Pelanggaran Etik Penyelenggara Pemilu karena Pengaruh Peserta dan Integritas yang Lemah

DKPP terima ribuan laporan pelanggaran etik penyelenggara pemilu.(Foto: Pemerintah Aceh)

DEWAN Kehormatan Penyelenggara Pemilu (DKPP) berusia 13 tahun pada 12 Juni 2025 lalu.

Ketua DKPP Heddy Lugito mengungkapkan, fokus utama DKPP dalam beberapa tahun ini adalah pelaksanaan pemilu dan pilkada serentak.

Bacaan Lainnya

Menurut Heddy, pesta demokrasi tersebut merupakan yang terbesar dalam sejarah Indonesia.

Salah satu dampak dari pelaksanaan pemilu dan pilkada serentak adalah meningkatnya jumlah pelanggaran, tidak terkecuali pelanggaran etik.
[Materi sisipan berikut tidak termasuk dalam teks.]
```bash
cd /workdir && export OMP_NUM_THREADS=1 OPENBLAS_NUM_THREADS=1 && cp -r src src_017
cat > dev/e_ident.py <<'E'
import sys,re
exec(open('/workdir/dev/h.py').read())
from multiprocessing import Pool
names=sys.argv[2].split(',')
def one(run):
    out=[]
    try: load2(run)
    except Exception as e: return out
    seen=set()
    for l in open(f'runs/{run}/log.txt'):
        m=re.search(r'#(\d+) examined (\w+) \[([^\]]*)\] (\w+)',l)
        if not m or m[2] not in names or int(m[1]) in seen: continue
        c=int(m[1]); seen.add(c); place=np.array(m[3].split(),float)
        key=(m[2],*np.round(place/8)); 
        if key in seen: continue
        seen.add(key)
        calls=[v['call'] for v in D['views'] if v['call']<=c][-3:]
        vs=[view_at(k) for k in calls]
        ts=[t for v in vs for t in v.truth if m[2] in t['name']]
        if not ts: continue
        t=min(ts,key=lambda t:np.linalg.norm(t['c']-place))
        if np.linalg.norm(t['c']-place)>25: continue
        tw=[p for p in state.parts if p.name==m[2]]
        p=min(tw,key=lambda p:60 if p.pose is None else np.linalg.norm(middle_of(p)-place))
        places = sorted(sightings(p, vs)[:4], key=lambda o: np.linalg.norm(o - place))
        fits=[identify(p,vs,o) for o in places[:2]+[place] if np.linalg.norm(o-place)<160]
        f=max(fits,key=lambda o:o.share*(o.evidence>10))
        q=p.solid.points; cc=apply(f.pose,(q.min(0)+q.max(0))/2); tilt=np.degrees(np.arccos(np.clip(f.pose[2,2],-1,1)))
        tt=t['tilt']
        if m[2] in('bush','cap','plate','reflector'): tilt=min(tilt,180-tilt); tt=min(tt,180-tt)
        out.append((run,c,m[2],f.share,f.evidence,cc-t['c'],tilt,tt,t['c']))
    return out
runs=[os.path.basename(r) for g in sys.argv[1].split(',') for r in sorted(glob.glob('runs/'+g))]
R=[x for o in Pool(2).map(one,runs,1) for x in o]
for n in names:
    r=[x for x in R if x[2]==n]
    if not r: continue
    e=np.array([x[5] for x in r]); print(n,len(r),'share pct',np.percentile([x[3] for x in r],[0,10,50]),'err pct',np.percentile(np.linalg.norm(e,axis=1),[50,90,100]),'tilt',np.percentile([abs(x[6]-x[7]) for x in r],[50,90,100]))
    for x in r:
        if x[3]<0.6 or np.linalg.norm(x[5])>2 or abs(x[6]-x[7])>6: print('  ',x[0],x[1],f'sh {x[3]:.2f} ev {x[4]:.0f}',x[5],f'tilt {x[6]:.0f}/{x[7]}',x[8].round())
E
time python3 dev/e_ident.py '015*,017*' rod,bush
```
Pengaruh eksternal menjadi faktor penyumbang tingginya pelanggaran etik oleh penyelenggara pemilu.

“Pengaruh tersebut dari luar terutama peserta pemilu. Berdasarkan catatan kami pelanggaran yang terjadi terutama selama tahapan karena pengaruh peserta dibarengi dengan integritas yang lemah,” tegasnya.

Sedangkan pelanggaran non tahapan, sambung Heddy, paling banyak terkait dengan asusila dan berada di peringkat pertama.

Perkara asusila yang ditangani DKPP, tidak hanya menyangkut kekerasan seksual, tetapi juga perjudian, penyalahgunaan narkotika, dan lainnya.

“Meski pilkada sudah selesai, PSU (pemungutan suara ulang) rampung, pengaduan ke DKPP pasti akan selalu ada. Bahkan soal utang piutang (penyelenggara pemilu), pinjol dilaporkan ke DKPP. Unik memang lembaga ini,” kata Heddy.

Putusan DKPP yang merehabilitasi nama baik penyelenggara pemilu mencapai 52%. Angka tersebut menjadi bukti keberadaan DKPP bukan hanya untuk menghukum, tetapi menjaga marwah penyelenggara pemilu.

Sebagai informasi, jumlah pengaduan yang diterima sebanyak 5.832 sepanjang lembaga ini berdiri sejak 12 Juni 2012 (data sampai 8 Juni 2025).

Dari pengaduan tersebut, 2.475 telah diputus dengan jumlah teradu 10.108 penyelenggara pemilu. Sebanyak 5.322 di antaranya direhabilitasi karena tidak terbukti melanggar kode etik penyelenggara pemilu.

Sedangkan penyelenggara pemilu yang mendapatkan sanksi peringatan (teguran tertulis) sebanyak 3.378. Pemberhentian sementara (86), pemberhentian dari jabatan ketua/koordinator divisi (97), serta pemberhentian tetap (791).

“Hanya 48% (penyelenggara pemilu yang mendapatkan sanksi DKPP), dan hampir semuanya menerima (putusan DKPP), hanya yang beberapa saja yang menyoal tindaklanjut putusan DKPP yang ditindaklanjuti KPU maupun Bawaslu,” sambungnya.

Heddy juga menyesalkan beberapa pihak yang masih menyoalkan putusan DKPP, salah satunya dengan menggugat ke Pengadilan Tata Usaha Negeri (PTUN).

“Bagi kami ini adalah otokritik, apakah karena putusan DKPP atau pribadi penyelenggara itu bermasalah. Ini merupakan sebuah evaluasi bagi kami,” pungkasnya.